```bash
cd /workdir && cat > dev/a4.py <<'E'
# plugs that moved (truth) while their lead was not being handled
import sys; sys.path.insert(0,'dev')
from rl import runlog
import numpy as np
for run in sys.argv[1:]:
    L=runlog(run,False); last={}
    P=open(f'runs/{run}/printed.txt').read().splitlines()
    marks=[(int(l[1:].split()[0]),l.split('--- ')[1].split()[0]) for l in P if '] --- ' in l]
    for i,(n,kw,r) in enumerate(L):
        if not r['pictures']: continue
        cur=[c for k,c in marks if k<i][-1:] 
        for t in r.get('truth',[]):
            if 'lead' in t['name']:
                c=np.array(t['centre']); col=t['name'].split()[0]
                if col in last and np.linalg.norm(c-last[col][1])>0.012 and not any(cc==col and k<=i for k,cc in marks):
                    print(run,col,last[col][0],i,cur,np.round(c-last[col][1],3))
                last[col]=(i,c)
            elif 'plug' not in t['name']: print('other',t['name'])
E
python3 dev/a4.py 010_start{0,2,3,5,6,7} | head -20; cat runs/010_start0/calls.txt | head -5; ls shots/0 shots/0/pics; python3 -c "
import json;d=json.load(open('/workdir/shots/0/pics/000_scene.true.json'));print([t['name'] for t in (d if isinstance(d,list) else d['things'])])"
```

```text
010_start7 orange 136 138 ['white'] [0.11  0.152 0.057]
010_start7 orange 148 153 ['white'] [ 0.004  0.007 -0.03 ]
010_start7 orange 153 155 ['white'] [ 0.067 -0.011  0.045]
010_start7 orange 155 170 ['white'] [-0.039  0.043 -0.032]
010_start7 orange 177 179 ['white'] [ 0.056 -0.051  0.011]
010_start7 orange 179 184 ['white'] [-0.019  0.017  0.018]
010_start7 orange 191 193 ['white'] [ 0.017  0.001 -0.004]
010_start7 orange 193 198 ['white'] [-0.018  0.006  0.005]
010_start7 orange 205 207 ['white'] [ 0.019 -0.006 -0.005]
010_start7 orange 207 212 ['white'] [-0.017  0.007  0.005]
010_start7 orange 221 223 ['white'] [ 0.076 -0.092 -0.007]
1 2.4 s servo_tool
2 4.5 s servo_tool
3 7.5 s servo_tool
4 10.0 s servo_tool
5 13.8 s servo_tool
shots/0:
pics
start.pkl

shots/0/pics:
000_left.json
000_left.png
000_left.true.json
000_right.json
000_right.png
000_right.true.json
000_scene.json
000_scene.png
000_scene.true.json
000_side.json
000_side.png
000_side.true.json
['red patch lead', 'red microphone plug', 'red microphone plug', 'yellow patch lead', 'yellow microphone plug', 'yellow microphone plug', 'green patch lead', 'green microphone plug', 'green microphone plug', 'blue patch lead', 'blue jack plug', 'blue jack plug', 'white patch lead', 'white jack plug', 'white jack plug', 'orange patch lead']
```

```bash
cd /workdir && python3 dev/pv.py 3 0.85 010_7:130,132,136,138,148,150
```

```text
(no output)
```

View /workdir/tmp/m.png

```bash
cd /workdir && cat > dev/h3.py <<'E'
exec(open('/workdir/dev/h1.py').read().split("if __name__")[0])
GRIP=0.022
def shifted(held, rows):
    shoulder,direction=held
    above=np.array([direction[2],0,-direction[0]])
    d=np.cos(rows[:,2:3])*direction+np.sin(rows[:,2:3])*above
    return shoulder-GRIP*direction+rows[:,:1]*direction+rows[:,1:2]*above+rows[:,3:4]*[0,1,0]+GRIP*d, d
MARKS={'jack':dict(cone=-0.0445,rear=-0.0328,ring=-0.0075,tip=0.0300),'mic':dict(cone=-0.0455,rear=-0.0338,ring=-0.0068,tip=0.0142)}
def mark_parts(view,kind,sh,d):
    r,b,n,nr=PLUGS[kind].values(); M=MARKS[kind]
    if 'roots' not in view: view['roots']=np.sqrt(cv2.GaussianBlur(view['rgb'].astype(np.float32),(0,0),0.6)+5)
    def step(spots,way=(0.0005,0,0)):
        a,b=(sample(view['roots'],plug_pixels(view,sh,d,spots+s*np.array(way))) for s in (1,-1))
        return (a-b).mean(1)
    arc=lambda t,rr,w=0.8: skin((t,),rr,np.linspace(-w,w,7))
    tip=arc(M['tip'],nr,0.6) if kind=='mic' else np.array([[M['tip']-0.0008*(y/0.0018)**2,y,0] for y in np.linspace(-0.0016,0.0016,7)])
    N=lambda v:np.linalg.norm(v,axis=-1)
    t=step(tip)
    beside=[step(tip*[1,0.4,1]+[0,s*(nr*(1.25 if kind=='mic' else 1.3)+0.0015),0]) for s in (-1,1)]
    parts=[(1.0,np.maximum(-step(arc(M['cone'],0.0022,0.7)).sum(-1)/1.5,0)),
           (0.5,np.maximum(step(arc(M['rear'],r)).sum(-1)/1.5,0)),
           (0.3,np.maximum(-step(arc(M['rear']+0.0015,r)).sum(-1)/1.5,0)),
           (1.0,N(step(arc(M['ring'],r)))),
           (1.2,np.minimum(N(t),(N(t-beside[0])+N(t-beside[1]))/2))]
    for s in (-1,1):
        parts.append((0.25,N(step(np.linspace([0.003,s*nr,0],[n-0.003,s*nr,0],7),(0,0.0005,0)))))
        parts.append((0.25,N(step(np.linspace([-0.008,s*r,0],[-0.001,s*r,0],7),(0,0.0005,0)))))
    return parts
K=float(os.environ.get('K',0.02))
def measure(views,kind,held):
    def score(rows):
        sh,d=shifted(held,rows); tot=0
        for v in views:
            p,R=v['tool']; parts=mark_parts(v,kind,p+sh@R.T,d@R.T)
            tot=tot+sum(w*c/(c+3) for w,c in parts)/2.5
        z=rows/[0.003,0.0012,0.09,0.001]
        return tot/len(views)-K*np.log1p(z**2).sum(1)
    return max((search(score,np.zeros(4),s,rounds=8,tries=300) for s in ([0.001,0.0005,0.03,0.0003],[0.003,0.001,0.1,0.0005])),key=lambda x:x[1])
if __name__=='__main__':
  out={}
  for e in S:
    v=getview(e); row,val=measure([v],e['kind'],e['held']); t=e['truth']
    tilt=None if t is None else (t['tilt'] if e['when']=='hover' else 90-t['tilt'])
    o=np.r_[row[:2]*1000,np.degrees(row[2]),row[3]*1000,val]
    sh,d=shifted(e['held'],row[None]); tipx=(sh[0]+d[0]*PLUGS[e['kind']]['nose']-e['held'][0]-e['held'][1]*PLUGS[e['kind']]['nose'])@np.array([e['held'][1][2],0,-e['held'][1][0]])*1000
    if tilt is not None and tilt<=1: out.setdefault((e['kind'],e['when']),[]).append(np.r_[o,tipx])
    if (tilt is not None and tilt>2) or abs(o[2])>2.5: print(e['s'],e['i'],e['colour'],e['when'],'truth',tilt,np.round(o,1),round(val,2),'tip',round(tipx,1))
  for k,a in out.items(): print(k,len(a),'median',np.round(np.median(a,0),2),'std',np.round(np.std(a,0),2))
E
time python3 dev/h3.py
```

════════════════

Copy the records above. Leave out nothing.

```bash
cd /workdir && cat > dev/a4.py <<'E'
# plugs that moved (truth) while their lead was not being handled
import sys; sys.path.insert(0,'dev')
from rl import runlog
import numpy as np
for run in sys.argv[1:]:
    L=runlog(run,False); last={}
    P=open(f'runs/{run}/printed.txt').read().splitlines()
    marks=[(int(l[1:].split()[0]),l.split('--- ')[1].split()[0]) for l in P if '] --- ' in l]
    for i,(n,kw,r) in enumerate(L):
        if not r['pictures']: continue
        cur=[c for k,c in marks if k<i][-1:] 
        for t in r.get('truth',[]):
            if 'lead' in t['name']:
                c=np.array(t['centre']); col=t['name'].split()[0]
                if col in last and np.linalg.norm(c-last[col][1])>0.012 and not any(cc==col and k<=i for k,cc in marks):
                    print(run,col,last[col][0],i,cur,np.round(c-last[col][1],3))
                last[col]=(i,c)
            elif 'plug' not in t['name']: print('other',t['name'])
E
python3 dev/a4.py 010_start{0,2,3,5,6,7} | head -20; cat runs/010_start0/calls.txt | head -5; ls shots/0 shots/0/pics; python3 -c "
import json;d=json.load(open('/workdir/shots/0/pics/000_scene.true.json'));print([t['name'] for t in (d if isinstance(d,list) else d['things'])])"
```

```text
010_start7 orange 136 138 ['white'] [0.11  0.152 0.057]
010_start7 orange 148 153 ['white'] [ 0.004  0.007 -0.03 ]
010_start7 orange 153 155 ['white'] [ 0.067 -0.011  0.045]
010_start7 orange 155 170 ['white'] [-0.039  0.043 -0.032]
010_start7 orange 177 179 ['white'] [ 0.056 -0.051  0.011]
010_start7 orange 179 184 ['white'] [-0.019  0.017  0.018]
010_start7 orange 191 193 ['white'] [ 0.017  0.001 -0.004]
010_start7 orange 193 198 ['white'] [-0.018  0.006  0.005]
010_start7 orange 205 207 ['white'] [ 0.019 -0.006 -0.005]
010_start7 orange 207 212 ['white'] [-0.017  0.007  0.005]
010_start7 orange 221 223 ['white'] [ 0.076 -0.092 -0.007]
1 2.4 s servo_tool
2 4.5 s servo_tool
3 7.5 s servo_tool
4 10.0 s servo_tool
5 13.8 s servo_tool
shots/0:
pics
start.pkl

shots/0/pics:
000_left.json
000_left.png
000_left.true.json
000_right.json
000_right.png
000_right.true.json
000_scene.json
000_scene.png
000_scene.true.json
000_side.json
000_side.png
000_side.true.json
['red patch lead', 'red microphone plug', 'red microphone plug', 'yellow patch lead', 'yellow microphone plug', 'yellow microphone plug', 'green patch lead', 'green microphone plug', 'green microphone plug', 'blue patch lead', 'blue jack plug', 'blue jack plug', 'white patch lead', 'white jack plug', 'white jack plug', 'orange patch lead']
```

```bash
cd /workdir && python3 dev/pv.py 3 0.85 010_7:130,132,136,138,148,150
```

```text
(no output)
```

View /workdir/tmp/m.png

```bash
cd /workdir && cat > dev/h3.py <<'E'
exec(open('/workdir/dev/h1.py').read().split("if __name__")[0])
GRIP=0.022
def shifted(held, rows):
    shoulder,direction=held
    above=np.array([direction[2],0,-direction[0]])
    d=np.cos(rows[:,2:3])*direction+np.sin(rows[:,2:3])*above
    return shoulder-GRIP*direction+rows[:,:1]*direction+rows[:,1:2]*above+rows[:,3:4]*[0,1,0]+GRIP*d, d
MARKS={'jack':dict(cone=-0.0445,rear=-0.0328,ring=-0.0075,tip=0.0300),'mic':dict(cone=-0.0455,rear=-0.0338,ring=-0.0068,tip=0.0142)}
def mark_parts(view,kind,sh,d):
    r,b,n,nr=PLUGS[kind].values(); M=MARKS[kind]
    if 'roots' not in view: view['roots']=np.sqrt(cv2.GaussianBlur(view['rgb'].astype(np.float32),(0,0),0.6)+5)
    def step(spots,way=(0.0005,0,0)):
        a,b=(sample(view['roots'],plug_pixels(view,sh,d,spots+s*np.array(way))) for s in (1,-1))
        return (a-b).mean(1)
    arc=lambda t,rr,w=0.8: skin((t,),rr,np.linspace(-w,w,7))
    tip=arc(M['tip'],nr,0.6) if kind=='mic' else np.array([[M['tip']-0.0008*(y/0.0018)**2,y,0] for y in np.linspace(-0.0016,0.0016,7)])
    N=lambda v:np.linalg.norm(v,axis=-1)
    t=step(tip)
    beside=[step(tip*[1,0.4,1]+[0,s*(nr*(1.25 if kind=='mic' else 1.3)+0.0015),0]) for s in (-1,1)]
    parts=[(1.0,np.maximum(-step(arc(M['cone'],0.0022,0.7)).sum(-1)/1.5,0)),
           (0.5,np.maximum(step(arc(M['rear'],r)).sum(-1)/1.5,0)),
           (0.3,np.maximum(-step(arc(M['rear']+0.0015,r)).sum(-1)/1.5,0)),
           (1.0,N(step(arc(M['ring'],r)))),
           (1.2,np.minimum(N(t),(N(t-beside[0])+N(t-beside[1]))/2))]
    for s in (-1,1):
        parts.append((0.25,N(step(np.linspace([0.003,s*nr,0],[n-0.003,s*nr,0],7),(0,0.0005,0)))))
        parts.append((0.25,N(step(np.linspace([-0.008,s*r,0],[-0.001,s*r,0],7),(0,0.0005,0)))))
    return parts
K=float(os.environ.get('K',0.02))
def measure(views,kind,held):
    def score(rows):
        sh,d=shifted(held,rows); tot=0
        for v in views:
            p,R=v['tool']; parts=mark_parts(v,kind,p+sh@R.T,d@R.T)
            tot=tot+sum(w*c/(c+3) for w,c in parts)/2.5
        z=rows/[0.003,0.0012,0.09,0.001]
        return tot/len(views)-K*np.log1p(z**2).sum(1)
    return max((search(score,np.zeros(4),s,rounds=8,tries=300) for s in ([0.001,0.0005,0.03,0.0003],[0.003,0.001,0.1,0.0005])),key=lambda x:x[1])
if __name__=='__main__':
  out={}
  for e in S:
    v=getview(e); row,val=measure([v],e['kind'],e['held']); t=e['truth']
    tilt=None if t is None else (t['tilt'] if e['when']=='hover' else 90-t['tilt'])
    o=np.r_[row[:2]*1000,np.degrees(row[2]),row[3]*1000,val]
    sh,d=shifted(e['held'],row[None]); tipx=(sh[0]+d[0]*PLUGS[e['kind']]['nose']-e['held'][0]-e['held'][1]*PLUGS[e['kind']]['nose'])@np.array([e['held'][1][2],0,-e['held'][1][0]])*1000
    if tilt is not None and tilt<=1: out.setdefault((e['kind'],e['when']),[]).append(np.r_[o,tipx])
    if (tilt is not None and tilt>2) or abs(o[2])>2.5: print(e['s'],e['i'],e['colour'],e['when'],'truth',tilt,np.round(o,1),round(val,2),'tip',round(tipx,1))
  for k,a in out.items(): print(k,len(a),'median',np.round(np.median(a,0),2),'std',np.round(np.std(a,0),2))
E
time python3 dev/h3.py
```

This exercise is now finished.